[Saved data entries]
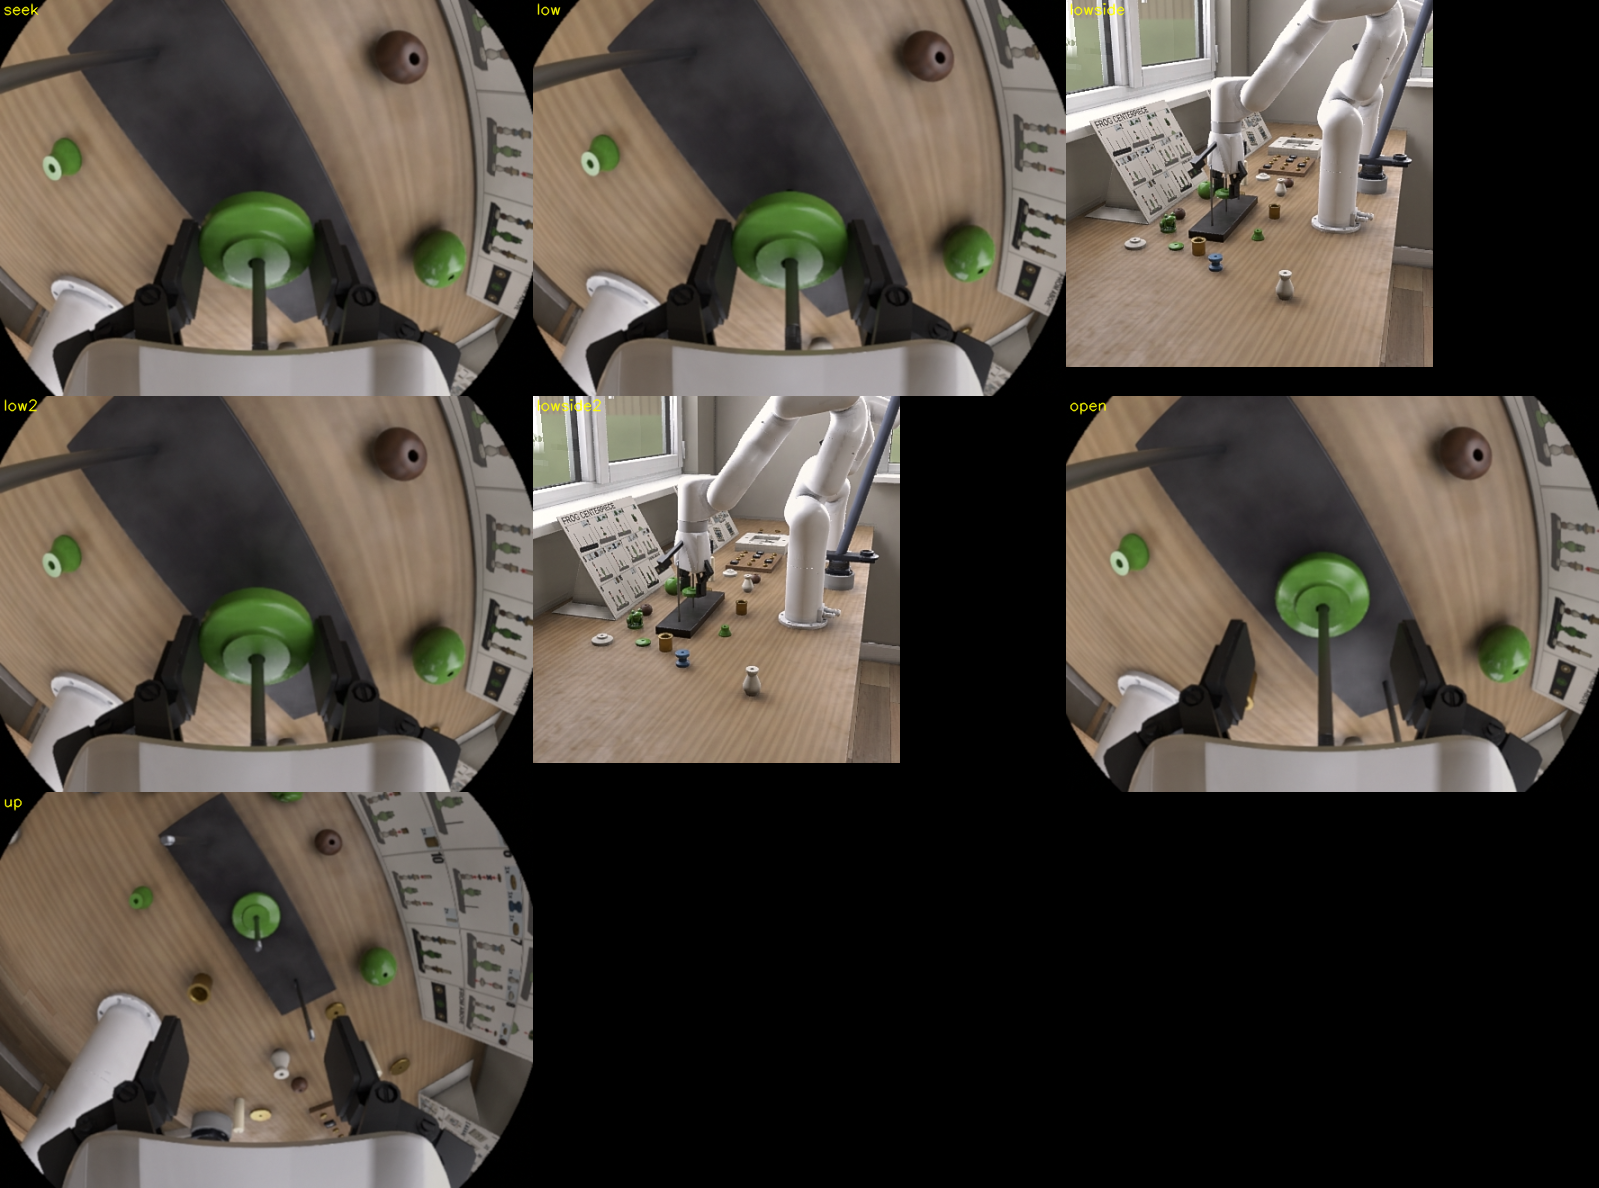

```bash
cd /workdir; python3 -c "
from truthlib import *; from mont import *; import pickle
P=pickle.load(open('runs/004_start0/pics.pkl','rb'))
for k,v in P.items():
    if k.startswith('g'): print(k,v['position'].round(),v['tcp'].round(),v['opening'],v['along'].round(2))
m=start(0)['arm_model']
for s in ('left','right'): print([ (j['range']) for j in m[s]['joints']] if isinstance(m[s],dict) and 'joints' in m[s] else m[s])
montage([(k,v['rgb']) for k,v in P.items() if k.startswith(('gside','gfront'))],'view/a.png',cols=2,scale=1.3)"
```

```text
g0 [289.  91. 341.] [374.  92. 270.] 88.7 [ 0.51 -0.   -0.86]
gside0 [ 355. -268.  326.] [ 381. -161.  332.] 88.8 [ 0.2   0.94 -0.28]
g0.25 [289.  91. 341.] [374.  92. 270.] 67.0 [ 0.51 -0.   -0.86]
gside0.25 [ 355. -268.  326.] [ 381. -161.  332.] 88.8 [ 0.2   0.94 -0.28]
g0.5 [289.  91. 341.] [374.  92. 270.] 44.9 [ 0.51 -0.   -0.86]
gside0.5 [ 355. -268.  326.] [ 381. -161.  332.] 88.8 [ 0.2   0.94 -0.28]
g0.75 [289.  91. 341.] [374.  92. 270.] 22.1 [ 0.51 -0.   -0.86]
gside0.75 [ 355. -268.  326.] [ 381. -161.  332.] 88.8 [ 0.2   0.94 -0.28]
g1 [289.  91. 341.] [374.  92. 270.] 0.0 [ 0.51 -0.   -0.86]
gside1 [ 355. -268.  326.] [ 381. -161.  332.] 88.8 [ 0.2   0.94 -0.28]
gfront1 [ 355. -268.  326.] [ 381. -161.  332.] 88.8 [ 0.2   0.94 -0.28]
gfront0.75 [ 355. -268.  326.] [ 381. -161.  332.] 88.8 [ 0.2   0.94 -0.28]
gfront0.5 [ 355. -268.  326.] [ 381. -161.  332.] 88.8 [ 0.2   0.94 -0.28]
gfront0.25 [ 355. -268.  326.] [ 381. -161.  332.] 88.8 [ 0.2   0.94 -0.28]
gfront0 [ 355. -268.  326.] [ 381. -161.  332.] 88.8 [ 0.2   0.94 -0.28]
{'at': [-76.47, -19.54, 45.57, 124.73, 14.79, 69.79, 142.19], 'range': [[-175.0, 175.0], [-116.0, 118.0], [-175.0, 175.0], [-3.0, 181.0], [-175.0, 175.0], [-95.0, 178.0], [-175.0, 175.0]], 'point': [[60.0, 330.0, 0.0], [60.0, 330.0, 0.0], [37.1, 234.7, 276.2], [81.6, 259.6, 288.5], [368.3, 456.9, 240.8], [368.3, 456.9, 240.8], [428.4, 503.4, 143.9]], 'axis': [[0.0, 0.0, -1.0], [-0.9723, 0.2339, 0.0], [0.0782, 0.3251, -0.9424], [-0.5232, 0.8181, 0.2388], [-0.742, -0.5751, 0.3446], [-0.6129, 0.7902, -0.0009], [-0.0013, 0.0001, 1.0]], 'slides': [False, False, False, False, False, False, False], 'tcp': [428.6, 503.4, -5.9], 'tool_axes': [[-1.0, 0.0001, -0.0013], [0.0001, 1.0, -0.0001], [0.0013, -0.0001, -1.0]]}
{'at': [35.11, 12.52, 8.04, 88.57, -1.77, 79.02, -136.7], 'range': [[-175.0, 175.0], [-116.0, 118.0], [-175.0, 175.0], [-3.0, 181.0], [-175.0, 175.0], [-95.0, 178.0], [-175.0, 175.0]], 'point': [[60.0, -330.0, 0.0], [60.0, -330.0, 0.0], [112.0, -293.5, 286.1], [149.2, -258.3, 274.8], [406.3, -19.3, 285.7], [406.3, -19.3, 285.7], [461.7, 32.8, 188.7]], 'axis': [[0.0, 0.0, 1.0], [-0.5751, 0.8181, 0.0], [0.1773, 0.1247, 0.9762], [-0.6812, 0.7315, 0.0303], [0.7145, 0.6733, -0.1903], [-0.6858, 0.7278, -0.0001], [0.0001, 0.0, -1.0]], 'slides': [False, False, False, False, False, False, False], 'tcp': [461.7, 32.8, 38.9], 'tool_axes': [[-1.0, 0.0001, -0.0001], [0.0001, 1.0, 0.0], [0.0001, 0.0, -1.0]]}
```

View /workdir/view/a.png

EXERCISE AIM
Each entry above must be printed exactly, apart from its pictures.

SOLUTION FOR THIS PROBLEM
```bash
cd /workdir; python3 -c "
from truthlib import *; from mont import *; import pickle
P=pickle.load(open('runs/004_start0/pics.pkl','rb'))
for k,v in P.items():
    if k.startswith('g'): print(k,v['position'].round(),v['tcp'].round(),v['opening'],v['along'].round(2))
m=start(0)['arm_model']
for s in ('left','right'): print([ (j['range']) for j in m[s]['joints']] if isinstance(m[s],dict) and 'joints' in m[s] else m[s])
montage([(k,v['rgb']) for k,v in P.items() if k.startswith(('gside','gfront'))],'view/a.png',cols=2,scale=1.3)"
```

```text
g0 [289.  91. 341.] [374.  92. 270.] 88.7 [ 0.51 -0.   -0.86]
gside0 [ 355. -268.  326.] [ 381. -161.  332.] 88.8 [ 0.2   0.94 -0.28]
g0.25 [289.  91. 341.] [374.  92. 270.] 67.0 [ 0.51 -0.   -0.86]
gside0.25 [ 355. -268.  326.] [ 381. -161.  332.] 88.8 [ 0.2   0.94 -0.28]
g0.5 [289.  91. 341.] [374.  92. 270.] 44.9 [ 0.51 -0.   -0.86]
gside0.5 [ 355. -268.  326.] [ 381. -161.  332.] 88.8 [ 0.2   0.94 -0.28]
g0.75 [289.  91. 341.] [374.  92. 270.] 22.1 [ 0.51 -0.   -0.86]
gside0.75 [ 355. -268.  326.] [ 381. -161.  332.] 88.8 [ 0.2   0.94 -0.28]
g1 [289.  91. 341.] [374.  92. 270.] 0.0 [ 0.51 -0.   -0.86]
gside1 [ 355. -268.  326.] [ 381. -161.  332.] 88.8 [ 0.2   0.94 -0.28]
gfront1 [ 355. -268.  326.] [ 381. -161.  332.] 88.8 [ 0.2   0.94 -0.28]
gfront0.75 [ 355. -268.  326.] [ 381. -161.  332.] 88.8 [ 0.2   0.94 -0.28]
gfront0.5 [ 355. -268.  326.] [ 381. -161.  332.] 88.8 [ 0.2   0.94 -0.28]
gfront0.25 [ 355. -268.  326.] [ 381. -161.  332.] 88.8 [ 0.2   0.94 -0.28]
gfront0 [ 355. -268.  326.] [ 381. -161.  332.] 88.8 [ 0.2   0.94 -0.28]
{'at': [-76.47, -19.54, 45.57, 124.73, 14.79, 69.79, 142.19], 'range': [[-175.0, 175.0], [-116.0, 118.0], [-175.0, 175.0], [-3.0, 181.0], [-175.0, 175.0], [-95.0, 178.0], [-175.0, 175.0]], 'point': [[60.0, 330.0, 0.0], [60.0, 330.0, 0.0], [37.1, 234.7, 276.2], [81.6, 259.6, 288.5], [368.3, 456.9, 240.8], [368.3, 456.9, 240.8], [428.4, 503.4, 143.9]], 'axis': [[0.0, 0.0, -1.0], [-0.9723, 0.2339, 0.0], [0.0782, 0.3251, -0.9424], [-0.5232, 0.8181, 0.2388], [-0.742, -0.5751, 0.3446], [-0.6129, 0.7902, -0.0009], [-0.0013, 0.0001, 1.0]], 'slides': [False, False, False, False, False, False, False], 'tcp': [428.6, 503.4, -5.9], 'tool_axes': [[-1.0, 0.0001, -0.0013], [0.0001, 1.0, -0.0001], [0.0013, -0.0001, -1.0]]}
{'at': [35.11, 12.52, 8.04, 88.57, -1.77, 79.02, -136.7], 'range': [[-175.0, 175.0], [-116.0, 118.0], [-175.0, 175.0], [-3.0, 181.0], [-175.0, 175.0], [-95.0, 178.0], [-175.0, 175.0]], 'point': [[60.0, -330.0, 0.0], [60.0, -330.0, 0.0], [112.0, -293.5, 286.1], [149.2, -258.3, 274.8], [406.3, -19.3, 285.7], [406.3, -19.3, 285.7], [461.7, 32.8, 188.7]], 'axis': [[0.0, 0.0, 1.0], [-0.5751, 0.8181, 0.0], [0.1773, 0.1247, 0.9762], [-0.6812, 0.7315, 0.0303], [0.7145, 0.6733, -0.1903], [-0.6858, 0.7278, -0.0001], [0.0001, 0.0, -1.0]], 'slides': [False, False, False, False, False, False, False], 'tcp': [461.7, 32.8, 38.9], 'tool_axes': [[-1.0, 0.0001, -0.0001], [0.0001, 1.0, 0.0], [0.0001, 0.0, -1.0]]}
```

View /workdir/view/a.png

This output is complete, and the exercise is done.